Trump offers to mediate talks on Qatar crisis
A Saudi-led bloc of Arab states hostile to Qatar yesterday took aim at Kuwaiti mediation and maintained a tough line even after US President Donald Trump offered to help resolve the crisis.
Saudi Arabia as well as the United Arab Emirates, Egypt and Bahrain cut ties with Qatar in June, accusing it of bankrolling Islamist extremist groups and of being too close to Iran.
They also shut down air, maritime and land links and imposed economic sanctions on Qatar. The gas-rich emirate denies the claims and accuses the four countries of an attack on its sovereignty.
In Washington on Thursday, Kuwaiti Emir Sheikh Sabah al-Ahmad Al-Sabah, a key figure involved in trying to mediate an end to the dispute, met with Trump and gave an upbeat assessment of his efforts so far.
At a joint news conference in Washington with the emir, Trump offered his own mediation in the three-month crisis, the worst to have gripped the Gulf region in decades.

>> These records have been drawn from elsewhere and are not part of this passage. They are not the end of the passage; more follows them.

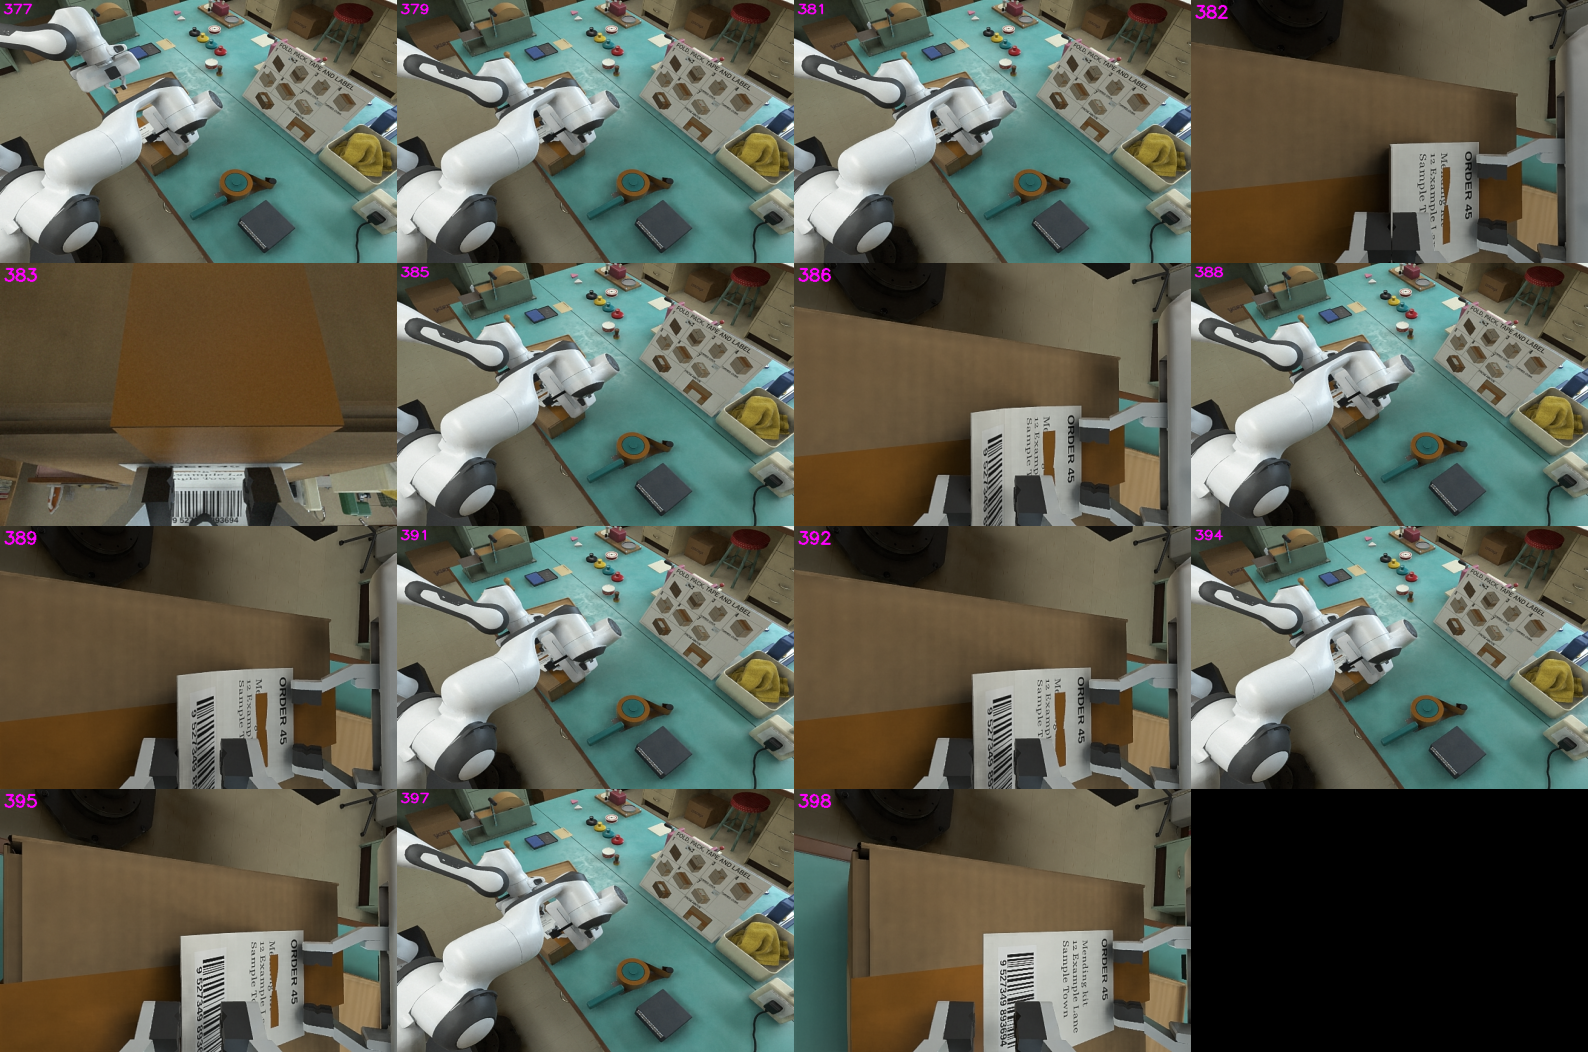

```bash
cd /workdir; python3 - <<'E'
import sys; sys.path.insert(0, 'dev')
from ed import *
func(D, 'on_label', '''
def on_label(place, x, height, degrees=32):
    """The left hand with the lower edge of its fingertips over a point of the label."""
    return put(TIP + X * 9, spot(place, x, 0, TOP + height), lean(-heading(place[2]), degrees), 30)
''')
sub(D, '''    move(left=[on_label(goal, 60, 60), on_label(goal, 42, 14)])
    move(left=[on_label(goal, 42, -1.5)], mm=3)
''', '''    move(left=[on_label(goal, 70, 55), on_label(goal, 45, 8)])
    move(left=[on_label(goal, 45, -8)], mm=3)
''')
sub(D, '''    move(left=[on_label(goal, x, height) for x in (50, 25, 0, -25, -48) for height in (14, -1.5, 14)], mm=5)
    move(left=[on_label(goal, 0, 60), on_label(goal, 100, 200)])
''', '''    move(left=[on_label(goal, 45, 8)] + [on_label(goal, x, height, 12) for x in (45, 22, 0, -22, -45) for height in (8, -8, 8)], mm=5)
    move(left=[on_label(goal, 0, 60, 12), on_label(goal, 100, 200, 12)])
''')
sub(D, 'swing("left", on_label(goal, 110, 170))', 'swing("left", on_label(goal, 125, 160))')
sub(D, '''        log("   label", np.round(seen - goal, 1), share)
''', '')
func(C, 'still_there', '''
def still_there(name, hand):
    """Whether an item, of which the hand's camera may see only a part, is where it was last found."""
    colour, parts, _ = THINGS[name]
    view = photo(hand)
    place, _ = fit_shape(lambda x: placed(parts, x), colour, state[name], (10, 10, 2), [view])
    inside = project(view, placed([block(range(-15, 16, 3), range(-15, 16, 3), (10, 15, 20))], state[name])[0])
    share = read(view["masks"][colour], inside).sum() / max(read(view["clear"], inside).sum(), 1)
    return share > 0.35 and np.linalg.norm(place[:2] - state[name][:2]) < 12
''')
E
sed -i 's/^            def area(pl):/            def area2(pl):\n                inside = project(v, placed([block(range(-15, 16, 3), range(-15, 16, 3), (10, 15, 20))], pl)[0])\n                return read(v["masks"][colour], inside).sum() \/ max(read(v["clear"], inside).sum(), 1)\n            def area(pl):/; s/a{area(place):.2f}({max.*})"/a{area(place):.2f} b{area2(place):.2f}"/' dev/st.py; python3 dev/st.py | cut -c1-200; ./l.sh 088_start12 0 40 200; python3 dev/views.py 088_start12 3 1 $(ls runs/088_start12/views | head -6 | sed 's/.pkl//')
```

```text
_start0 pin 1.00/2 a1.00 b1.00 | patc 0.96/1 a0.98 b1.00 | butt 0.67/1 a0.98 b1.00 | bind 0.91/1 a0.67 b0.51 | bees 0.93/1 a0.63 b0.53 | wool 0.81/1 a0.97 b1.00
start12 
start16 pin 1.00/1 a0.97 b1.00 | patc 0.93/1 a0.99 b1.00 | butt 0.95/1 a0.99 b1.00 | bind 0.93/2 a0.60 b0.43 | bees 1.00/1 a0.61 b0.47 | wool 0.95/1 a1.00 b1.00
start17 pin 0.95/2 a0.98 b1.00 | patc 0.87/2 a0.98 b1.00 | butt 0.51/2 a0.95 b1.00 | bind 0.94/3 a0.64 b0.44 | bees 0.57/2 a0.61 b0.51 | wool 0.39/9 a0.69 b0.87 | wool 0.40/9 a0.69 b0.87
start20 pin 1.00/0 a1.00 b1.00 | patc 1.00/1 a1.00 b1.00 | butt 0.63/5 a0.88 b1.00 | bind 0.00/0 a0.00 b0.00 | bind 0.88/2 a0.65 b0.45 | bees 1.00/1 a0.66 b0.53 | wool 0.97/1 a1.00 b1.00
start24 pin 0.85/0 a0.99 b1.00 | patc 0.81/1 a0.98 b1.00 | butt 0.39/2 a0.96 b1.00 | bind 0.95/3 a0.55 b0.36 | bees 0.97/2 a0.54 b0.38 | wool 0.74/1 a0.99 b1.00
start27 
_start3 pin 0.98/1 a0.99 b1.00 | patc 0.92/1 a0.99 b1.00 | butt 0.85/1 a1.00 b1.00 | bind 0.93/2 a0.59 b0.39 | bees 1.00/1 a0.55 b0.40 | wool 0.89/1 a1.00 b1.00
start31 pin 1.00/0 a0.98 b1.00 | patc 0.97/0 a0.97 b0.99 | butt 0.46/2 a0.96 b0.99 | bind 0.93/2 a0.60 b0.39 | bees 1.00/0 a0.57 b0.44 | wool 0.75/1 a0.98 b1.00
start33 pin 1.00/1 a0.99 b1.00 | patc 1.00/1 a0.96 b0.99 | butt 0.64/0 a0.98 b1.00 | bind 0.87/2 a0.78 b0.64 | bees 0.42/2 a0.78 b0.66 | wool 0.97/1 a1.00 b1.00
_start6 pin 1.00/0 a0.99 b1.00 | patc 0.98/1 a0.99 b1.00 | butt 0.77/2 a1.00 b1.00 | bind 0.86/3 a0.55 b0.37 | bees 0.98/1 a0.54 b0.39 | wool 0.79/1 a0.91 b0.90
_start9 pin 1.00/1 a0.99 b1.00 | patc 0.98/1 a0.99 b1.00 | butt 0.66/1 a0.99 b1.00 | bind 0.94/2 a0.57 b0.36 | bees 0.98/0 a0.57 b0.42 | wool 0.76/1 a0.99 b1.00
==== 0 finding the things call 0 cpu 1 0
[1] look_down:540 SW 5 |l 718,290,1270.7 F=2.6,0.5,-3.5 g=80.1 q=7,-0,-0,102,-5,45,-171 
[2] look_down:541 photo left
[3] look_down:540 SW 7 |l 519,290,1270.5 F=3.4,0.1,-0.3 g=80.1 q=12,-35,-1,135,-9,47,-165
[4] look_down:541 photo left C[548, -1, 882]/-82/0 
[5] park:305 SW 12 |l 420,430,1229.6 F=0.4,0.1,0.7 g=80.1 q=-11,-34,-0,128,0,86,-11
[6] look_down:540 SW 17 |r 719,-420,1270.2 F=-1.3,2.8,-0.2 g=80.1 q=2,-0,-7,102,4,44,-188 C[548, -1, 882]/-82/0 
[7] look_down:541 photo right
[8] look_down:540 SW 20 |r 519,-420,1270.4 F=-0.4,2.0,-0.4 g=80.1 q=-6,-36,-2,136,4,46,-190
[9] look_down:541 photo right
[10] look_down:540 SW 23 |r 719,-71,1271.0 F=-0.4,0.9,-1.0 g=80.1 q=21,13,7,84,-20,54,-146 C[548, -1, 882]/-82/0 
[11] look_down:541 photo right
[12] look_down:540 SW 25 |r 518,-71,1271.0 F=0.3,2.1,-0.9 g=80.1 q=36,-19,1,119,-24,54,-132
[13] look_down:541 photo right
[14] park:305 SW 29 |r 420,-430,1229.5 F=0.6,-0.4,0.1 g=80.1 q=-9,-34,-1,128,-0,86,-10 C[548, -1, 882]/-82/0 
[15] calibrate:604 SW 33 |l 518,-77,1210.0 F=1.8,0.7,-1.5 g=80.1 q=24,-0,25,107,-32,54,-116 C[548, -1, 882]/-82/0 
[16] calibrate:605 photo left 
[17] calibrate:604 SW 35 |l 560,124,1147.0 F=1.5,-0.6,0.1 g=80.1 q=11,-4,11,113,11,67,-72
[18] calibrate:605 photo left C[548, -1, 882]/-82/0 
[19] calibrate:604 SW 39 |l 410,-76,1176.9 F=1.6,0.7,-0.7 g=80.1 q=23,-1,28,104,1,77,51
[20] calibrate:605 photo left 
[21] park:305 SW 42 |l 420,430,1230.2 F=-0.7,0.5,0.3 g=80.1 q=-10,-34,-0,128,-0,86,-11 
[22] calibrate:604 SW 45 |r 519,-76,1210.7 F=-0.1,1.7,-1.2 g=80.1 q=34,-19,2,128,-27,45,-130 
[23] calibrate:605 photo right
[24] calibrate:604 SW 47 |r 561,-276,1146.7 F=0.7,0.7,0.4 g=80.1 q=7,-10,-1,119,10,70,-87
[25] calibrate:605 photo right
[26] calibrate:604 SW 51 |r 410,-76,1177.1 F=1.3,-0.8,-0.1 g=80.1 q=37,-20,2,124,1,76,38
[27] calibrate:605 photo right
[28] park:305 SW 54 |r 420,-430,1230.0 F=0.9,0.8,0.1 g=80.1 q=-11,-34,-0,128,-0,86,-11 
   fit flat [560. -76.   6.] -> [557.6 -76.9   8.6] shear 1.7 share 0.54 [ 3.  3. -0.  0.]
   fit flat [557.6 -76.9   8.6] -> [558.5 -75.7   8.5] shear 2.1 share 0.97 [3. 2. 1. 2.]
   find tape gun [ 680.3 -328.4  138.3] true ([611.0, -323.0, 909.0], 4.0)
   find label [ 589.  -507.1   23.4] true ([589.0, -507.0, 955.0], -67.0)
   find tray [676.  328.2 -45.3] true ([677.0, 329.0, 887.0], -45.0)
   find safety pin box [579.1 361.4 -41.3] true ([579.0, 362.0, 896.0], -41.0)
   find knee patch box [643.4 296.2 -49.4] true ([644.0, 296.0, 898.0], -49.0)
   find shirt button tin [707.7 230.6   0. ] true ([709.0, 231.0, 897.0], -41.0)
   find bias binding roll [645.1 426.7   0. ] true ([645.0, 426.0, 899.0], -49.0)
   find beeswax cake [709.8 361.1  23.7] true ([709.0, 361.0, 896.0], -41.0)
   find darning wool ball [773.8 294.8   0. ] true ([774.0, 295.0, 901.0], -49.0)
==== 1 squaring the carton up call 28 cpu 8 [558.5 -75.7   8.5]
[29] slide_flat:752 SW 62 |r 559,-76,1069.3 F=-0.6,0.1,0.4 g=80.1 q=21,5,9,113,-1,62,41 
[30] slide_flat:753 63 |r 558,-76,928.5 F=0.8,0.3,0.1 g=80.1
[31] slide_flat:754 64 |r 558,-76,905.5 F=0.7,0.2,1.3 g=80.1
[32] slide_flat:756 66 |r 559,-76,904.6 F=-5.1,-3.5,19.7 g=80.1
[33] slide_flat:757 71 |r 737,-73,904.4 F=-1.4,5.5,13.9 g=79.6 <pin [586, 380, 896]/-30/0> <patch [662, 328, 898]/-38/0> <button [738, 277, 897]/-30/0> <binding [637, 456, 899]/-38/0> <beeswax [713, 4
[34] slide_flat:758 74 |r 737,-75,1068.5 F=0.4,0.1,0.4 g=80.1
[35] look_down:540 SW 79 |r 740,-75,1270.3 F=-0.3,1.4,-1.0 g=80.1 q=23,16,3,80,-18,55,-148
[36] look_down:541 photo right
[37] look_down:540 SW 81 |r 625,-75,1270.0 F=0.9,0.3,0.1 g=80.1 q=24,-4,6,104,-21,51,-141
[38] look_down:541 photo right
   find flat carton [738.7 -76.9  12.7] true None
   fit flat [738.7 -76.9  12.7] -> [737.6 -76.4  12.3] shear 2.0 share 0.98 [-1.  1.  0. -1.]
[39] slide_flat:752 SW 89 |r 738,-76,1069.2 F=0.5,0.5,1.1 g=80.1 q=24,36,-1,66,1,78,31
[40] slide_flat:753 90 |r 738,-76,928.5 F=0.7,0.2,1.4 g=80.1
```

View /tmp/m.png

"I would be willing to be the mediator," Trump told reporters.
"I would be willing to do so, and I think you'd have a deal worked out very quickly," he said. "I think it's something that's going to get solved fairly easily."
But in a statement early yesterday, the Saudi-led bloc showed no signs of backing down as it questioned the Kuwaiti emir's statement that Qatar would be willing to accept their 13 demands.
"Dialogue on the implementation of the demands should not be preceded by any conditions," they said in the joint statement carried by the state-run Saudi Press Agency.
The demands include shutting Doha-based broadcaster Al-Jazeera, closing a Turkish military base in the emirate and downgrading Qatari diplomatic ties with Iran.
The bloc also voiced "regret" about the Kuwaiti ruler's statement "on the success of mediation in stopping military intervention".